Ты не хочешь поговорить об этом? О том, о чем ты на самом деле думаешь?
Нет.
Совсем не хочешь?
Нет.
Телеман, прости, но я должна в этом разобраться. Извини, но я, в общем, готова даже настаивать.
Понятно.
Это пьеса, которую ты мечтаешь написать, писать не начинал, но утверждаешь, что непрестанно обдумываешь?
Нет.
Тогда дело во мне?
Нет.
В детях?
Нет.
Значит, Хейди. Тебя раздражает, что она слишком много играет в теннис?
Да нет же, господи. Пусть играет сколько захочет — во всяком случае до тех пор, пока она четко понимает, что это ты ее заставляешь, а не я.
Я ее не заставляю.
Ты смеешься?
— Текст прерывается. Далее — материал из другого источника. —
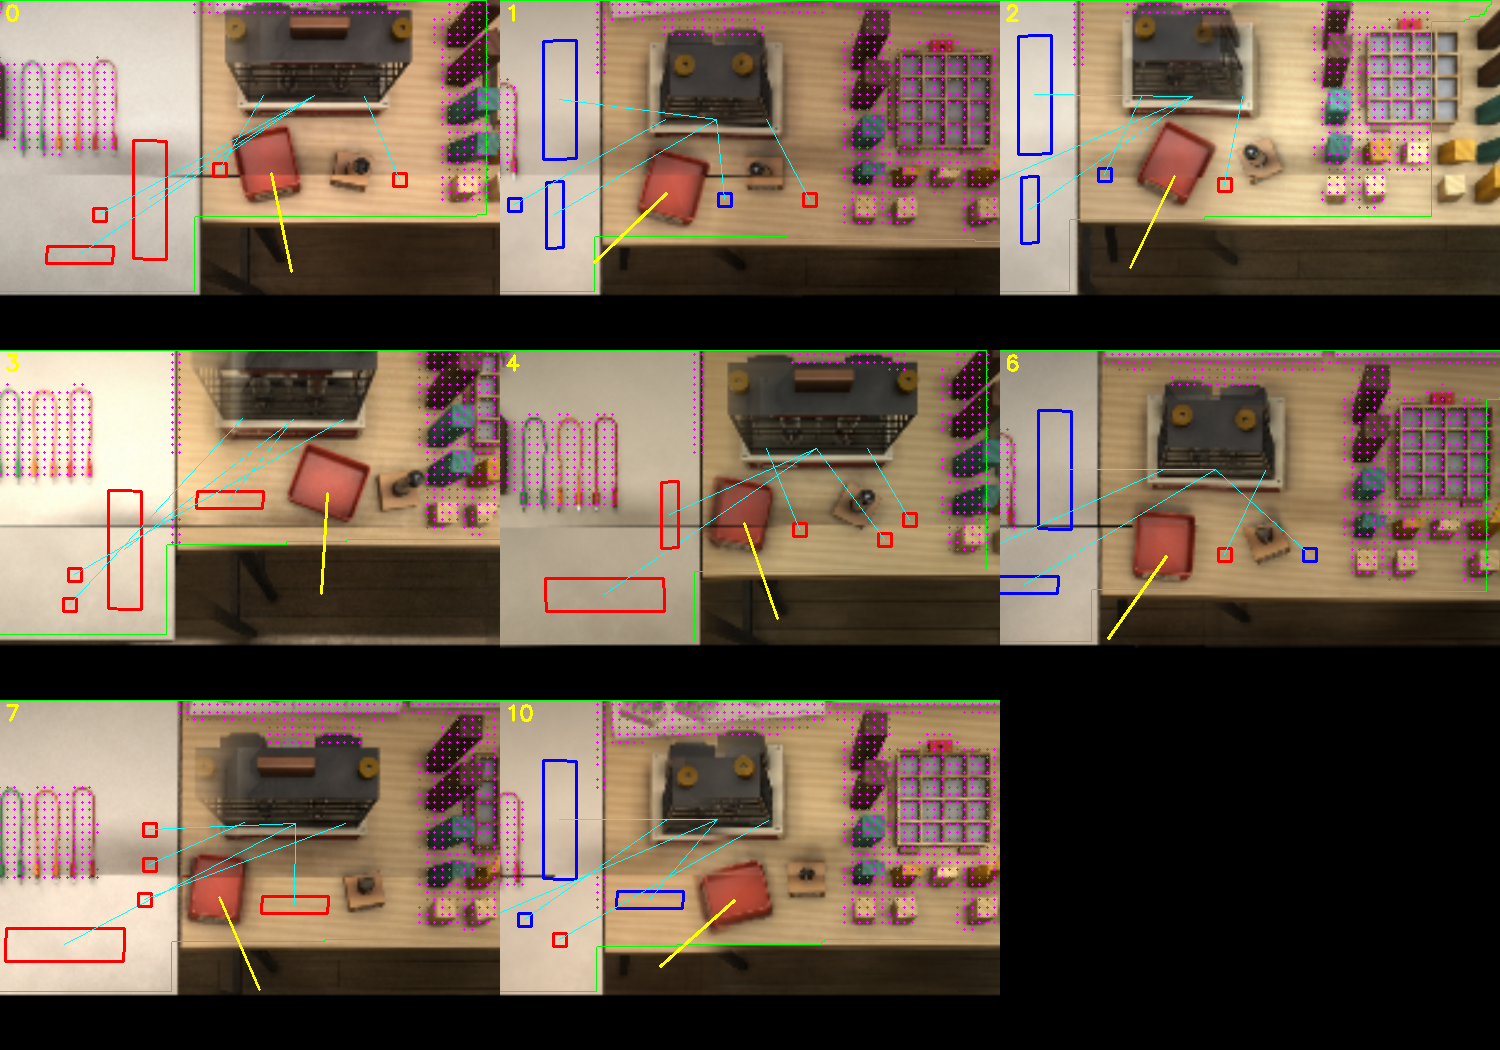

Ты только тем и занята, что покупаешь теннисные причиндалы, договариваешься о тренировках, устраиваешь соревнования и поездки.
Но она сама стремится играть лучше.
Так она говорит. Но откуда у нее эти амбиции, не догадываешься?
Мы говорили о тебе. О том, что ты тише обычного, и я пыталась разобраться почему. Это из-за Германии?
Нет.
Нисколечко?
Нет.
И не из-за того, что Бавария — колыбель нацизма?
Нет.
Все, я сдаюсь.
Хорошо.
Хотя подожди-ка. Дело в Найджеле, да? Можешь не отвечать, я совершенно уверена, что это все из-за Найджелы. Ведь так? Молчи, молчи, Телеман, я и так вижу, на тебе это просто написано.